“Entonces los que temían a Jehová hablaron cada uno a su compañero; y Jehová escuchó y oyó, y fue escrito libro de memoria delante del él para los que temen a Jehová, y para los que piensan en su Nombre. Y serán para mí especial tesoro, ha dicho Jehová de los ejércitos, en el día en que Yo actúa; y los perdonaré, como el hombre que perdona a su hijo que le sirve. Entonces volveréis y discerniréis la diferencia entre el justo y el malo, entre el que sirve a Dios y el no le sirve. Porque he aquí, viene el día ardiente como un horno, y todos los soberbios y todos los que hacen maldad serán estopa, aquel día que vendrá los abrasará, ha dicho Jehová de los ejércitos, y no les dejará ni raíz ni rama. Mas a vosotros los que teméis mi nombre, nacerá el Sol de justicia, y en sus alas traerá salvación; y saldréis, y saltaréis como becerros de la manada” (Mal. 3:16-4:2).
Cristo volverá a la tierra física y visiblemente (Hechos 10,11; 1 Tes. 4:13-18) para juzgar a vivos y muertos (Heb. 9:27) establecer su reino eterno de justicia y paz (Lu. 2:32, 33).
El mundo actual será destruido (2 Pedro 3:7-13) y habrán nuevos cielos y nueva tierra (Is. 65:17-25; Ap. 21:1-4; Ap. 22:1-5).
En el Gran Día de Juicio todo ser humano se presentará delante de Dios para ser juzgado por lo que ha hecho (Ap. 21:8). Los libros serán abiertos y aquellos cuyos nombres no se hallan escritos en el libro del Cordero de la vida serán echados en el lago de fuego que es la segunda muerte y el infierno, del cual no hay salvación posible (Ap. 20:12-15).

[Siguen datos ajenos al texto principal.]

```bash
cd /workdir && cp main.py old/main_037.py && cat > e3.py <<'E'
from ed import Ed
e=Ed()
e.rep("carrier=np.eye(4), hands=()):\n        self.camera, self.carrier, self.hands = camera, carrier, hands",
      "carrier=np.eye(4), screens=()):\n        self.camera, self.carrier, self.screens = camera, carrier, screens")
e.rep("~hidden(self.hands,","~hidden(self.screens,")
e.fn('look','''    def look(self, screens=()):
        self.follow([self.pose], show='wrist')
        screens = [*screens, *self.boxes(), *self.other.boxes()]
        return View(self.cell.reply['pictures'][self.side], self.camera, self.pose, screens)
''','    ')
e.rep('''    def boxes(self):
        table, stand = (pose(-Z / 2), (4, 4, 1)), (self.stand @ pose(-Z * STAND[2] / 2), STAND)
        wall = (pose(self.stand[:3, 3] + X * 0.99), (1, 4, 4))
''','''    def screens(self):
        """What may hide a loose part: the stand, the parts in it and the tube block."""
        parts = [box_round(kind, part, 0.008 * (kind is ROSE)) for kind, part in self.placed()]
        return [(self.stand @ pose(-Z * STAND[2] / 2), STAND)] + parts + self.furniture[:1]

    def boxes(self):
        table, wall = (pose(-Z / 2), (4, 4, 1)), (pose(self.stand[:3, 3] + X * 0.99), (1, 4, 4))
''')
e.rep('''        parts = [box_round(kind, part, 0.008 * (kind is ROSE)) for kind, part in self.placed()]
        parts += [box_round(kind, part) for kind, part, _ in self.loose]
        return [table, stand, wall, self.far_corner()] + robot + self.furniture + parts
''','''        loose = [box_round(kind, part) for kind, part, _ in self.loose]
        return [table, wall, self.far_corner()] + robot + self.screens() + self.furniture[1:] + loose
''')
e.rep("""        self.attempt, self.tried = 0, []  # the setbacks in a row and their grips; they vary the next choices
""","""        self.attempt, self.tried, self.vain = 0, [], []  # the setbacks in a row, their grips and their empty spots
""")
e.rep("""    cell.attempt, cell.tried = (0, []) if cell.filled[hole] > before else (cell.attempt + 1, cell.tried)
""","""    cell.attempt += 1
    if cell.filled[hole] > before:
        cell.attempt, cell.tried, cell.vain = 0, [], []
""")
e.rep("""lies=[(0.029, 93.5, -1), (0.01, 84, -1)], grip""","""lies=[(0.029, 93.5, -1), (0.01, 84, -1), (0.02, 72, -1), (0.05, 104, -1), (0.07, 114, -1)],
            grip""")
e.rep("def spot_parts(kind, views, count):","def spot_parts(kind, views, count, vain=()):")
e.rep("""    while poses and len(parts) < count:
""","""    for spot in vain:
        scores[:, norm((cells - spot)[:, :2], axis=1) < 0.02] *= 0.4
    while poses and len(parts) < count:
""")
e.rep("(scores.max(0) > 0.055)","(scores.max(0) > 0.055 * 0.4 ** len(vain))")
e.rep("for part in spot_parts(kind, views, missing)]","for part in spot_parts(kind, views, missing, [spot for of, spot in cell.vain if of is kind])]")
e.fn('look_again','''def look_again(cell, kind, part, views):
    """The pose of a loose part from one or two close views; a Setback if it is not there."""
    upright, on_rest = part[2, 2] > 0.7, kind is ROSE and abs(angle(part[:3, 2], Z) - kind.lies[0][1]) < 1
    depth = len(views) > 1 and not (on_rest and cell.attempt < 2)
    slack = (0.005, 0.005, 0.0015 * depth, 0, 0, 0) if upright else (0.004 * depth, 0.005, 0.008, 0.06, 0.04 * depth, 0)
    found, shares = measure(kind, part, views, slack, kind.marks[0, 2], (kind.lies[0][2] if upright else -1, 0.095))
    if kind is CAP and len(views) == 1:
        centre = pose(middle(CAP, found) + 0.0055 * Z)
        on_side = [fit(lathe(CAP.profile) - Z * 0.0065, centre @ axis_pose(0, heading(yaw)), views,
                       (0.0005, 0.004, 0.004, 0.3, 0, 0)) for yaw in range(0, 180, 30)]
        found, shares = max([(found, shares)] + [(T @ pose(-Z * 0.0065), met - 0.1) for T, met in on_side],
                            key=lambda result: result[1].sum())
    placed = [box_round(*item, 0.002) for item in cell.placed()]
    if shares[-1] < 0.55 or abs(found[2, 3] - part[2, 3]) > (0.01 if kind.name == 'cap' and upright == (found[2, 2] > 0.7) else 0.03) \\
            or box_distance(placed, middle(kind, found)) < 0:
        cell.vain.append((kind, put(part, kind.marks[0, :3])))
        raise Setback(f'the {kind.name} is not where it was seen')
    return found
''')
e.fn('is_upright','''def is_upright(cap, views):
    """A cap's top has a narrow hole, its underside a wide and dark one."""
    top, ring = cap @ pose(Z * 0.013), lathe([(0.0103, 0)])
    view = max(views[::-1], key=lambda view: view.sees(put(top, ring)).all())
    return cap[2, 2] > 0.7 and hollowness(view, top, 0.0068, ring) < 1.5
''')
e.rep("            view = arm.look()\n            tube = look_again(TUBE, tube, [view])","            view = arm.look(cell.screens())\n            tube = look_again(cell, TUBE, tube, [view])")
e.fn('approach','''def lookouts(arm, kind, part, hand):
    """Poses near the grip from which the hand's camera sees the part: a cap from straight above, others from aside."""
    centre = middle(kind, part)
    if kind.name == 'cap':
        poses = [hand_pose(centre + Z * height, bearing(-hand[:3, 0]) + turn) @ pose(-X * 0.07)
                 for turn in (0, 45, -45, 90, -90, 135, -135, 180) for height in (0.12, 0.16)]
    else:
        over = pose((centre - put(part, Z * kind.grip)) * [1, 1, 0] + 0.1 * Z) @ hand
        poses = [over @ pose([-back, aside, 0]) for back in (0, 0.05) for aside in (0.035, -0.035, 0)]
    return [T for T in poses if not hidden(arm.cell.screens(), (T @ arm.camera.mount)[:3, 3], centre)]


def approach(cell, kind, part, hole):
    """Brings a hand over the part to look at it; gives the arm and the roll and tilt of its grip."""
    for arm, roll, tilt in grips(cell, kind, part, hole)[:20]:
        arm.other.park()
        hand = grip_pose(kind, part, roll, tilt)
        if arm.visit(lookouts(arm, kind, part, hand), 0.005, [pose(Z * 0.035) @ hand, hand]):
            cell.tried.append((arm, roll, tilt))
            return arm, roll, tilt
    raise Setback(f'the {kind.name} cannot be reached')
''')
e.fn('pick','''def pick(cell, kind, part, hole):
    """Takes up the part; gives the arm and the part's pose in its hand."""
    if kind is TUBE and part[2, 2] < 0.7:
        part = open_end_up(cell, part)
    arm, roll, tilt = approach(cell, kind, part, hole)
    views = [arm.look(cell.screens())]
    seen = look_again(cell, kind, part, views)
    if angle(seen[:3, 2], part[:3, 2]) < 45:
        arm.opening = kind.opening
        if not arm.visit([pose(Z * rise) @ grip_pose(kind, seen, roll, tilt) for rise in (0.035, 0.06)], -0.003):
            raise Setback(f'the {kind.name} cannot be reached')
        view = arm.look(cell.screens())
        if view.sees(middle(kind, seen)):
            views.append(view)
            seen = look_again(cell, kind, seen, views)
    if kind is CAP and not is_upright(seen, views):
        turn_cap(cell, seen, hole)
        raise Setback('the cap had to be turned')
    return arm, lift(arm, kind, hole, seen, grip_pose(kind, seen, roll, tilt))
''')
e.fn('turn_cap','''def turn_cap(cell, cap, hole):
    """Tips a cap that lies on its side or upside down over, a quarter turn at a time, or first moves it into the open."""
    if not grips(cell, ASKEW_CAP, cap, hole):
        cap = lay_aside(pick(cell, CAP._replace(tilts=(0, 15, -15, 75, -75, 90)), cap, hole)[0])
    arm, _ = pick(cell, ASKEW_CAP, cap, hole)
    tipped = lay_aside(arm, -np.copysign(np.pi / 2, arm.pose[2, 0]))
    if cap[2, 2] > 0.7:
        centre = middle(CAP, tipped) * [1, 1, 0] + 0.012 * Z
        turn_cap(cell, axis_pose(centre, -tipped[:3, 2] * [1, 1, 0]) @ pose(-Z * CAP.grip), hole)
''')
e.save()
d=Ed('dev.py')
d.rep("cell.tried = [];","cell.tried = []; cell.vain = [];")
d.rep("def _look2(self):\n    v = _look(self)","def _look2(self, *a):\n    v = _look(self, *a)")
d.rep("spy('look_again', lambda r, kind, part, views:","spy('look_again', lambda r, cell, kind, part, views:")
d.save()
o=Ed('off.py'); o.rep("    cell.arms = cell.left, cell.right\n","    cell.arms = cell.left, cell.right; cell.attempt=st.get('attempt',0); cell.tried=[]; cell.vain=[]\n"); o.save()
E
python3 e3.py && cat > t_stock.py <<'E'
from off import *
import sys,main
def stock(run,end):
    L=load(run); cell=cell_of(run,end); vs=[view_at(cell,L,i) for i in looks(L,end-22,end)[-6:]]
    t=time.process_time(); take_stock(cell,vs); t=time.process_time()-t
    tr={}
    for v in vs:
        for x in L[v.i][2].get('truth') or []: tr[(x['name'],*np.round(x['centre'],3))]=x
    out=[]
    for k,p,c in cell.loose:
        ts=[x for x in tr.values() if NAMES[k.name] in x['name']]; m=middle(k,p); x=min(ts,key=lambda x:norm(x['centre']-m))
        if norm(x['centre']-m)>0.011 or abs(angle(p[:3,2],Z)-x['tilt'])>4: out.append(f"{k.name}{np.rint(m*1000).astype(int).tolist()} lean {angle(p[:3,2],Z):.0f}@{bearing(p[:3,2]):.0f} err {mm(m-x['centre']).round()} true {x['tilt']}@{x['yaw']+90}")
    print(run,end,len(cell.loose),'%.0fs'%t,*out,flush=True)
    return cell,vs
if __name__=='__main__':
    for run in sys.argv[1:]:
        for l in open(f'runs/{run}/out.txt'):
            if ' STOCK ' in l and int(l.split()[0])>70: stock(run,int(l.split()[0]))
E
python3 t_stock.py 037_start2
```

Los salvos son los que han recibido el perdón de sus pecados (Mal. 3:17); han lavados sus ropas en la sangre del Cordero, el único medio de salvación (Ap. 1:5; Ap. 22:14), y están limpios para presentarse delante de Dios (Rom. 5:1, 2).
Los salvos comerán a la mesa con Abraham, Isaac, y Jacob en el reino de Dios (Mat. 8:11) y reinarán con Cristo eternamente.
Ya no habrá más mal, lágrimas o sufrimiento (Ap. 21:4), sino paz y prosperidad bajo el gobierno justo de Cristo a quien servirán gozosamente y adorarán como su Rey, su Dios y Salvador por la salvación que les ha procurado con su sangre (Is. 25:6-12; Is. 66:17-15; Ez. 48:35; Zac. 14:16; Ap. 21.1-6).
La salvación es única y exclusivamente por la gracia de Dios, sin mérito humano, y sin la mediación de la Iglesia, santos o vírgenes (Ex. 15:2; Jonás 2:9; Salmo 3:8; Is. 45:21, 22; Hechos 4:12; Rom. 1:16; Ef. 1:3-14; Heb. 5:9; Ap. 7:10).
A Él, Dios Padre, Hijo y Espíritu Santo, el bienaventurado y solo Soberano, Rey de reyes y Señor de señores, sea la gloria, la honra, el poder y la alabanza, única, exclusiva y eternamente, ahora y por los siglos de los siglos. Amén (Ez. 1:26-28; 1 Tim. 6:15, 16; Ap. 5:11-13).